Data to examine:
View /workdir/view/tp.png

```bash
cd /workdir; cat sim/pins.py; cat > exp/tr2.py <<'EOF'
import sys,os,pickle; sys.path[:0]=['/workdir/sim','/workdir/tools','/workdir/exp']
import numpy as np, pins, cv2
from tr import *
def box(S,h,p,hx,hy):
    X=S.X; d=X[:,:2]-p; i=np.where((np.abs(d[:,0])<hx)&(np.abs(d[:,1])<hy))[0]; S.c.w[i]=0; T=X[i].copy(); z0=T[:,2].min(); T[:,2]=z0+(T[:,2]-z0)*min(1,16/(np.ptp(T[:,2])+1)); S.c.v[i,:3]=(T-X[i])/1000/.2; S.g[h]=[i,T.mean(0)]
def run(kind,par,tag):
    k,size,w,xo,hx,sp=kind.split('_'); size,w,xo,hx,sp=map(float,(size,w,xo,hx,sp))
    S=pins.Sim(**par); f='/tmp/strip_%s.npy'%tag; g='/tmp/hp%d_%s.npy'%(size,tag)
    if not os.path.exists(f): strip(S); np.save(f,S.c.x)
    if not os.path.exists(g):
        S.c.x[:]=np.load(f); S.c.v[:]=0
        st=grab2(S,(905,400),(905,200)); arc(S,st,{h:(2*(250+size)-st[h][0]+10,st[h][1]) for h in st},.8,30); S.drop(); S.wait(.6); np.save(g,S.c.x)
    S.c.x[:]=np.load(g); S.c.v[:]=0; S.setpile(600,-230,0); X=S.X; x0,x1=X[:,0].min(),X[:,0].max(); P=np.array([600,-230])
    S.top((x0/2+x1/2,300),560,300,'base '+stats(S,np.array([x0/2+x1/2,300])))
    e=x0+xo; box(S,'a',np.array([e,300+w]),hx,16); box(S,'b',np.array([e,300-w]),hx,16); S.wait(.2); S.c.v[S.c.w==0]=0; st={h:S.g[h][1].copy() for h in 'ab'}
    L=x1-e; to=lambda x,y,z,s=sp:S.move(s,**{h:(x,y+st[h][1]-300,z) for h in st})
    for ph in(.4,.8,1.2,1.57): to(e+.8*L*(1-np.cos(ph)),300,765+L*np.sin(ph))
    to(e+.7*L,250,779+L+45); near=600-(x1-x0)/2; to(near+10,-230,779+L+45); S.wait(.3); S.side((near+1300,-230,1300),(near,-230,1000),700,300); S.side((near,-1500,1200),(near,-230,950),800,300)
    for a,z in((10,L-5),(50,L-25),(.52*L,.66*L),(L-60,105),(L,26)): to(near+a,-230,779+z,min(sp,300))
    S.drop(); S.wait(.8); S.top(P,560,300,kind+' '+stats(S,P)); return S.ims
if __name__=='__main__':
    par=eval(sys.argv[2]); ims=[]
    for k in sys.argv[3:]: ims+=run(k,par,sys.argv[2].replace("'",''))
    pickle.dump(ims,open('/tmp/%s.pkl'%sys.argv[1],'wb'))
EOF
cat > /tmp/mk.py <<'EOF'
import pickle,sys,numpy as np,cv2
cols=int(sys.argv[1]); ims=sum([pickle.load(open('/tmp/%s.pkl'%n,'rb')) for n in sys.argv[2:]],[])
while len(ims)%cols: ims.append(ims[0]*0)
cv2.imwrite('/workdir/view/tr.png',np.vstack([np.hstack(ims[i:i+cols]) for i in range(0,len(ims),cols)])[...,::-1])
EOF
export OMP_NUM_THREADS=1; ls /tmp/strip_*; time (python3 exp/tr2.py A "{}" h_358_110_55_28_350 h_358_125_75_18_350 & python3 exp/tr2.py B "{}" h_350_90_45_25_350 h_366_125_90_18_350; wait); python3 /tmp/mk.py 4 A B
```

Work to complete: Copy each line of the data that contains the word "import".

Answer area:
import sys,os,pickle; sys.path[:0]=['/workdir/sim','/workdir/tools','/workdir/exp']
import numpy as np, pins, cv2
from tr import *
import pickle,sys,numpy as np,cv2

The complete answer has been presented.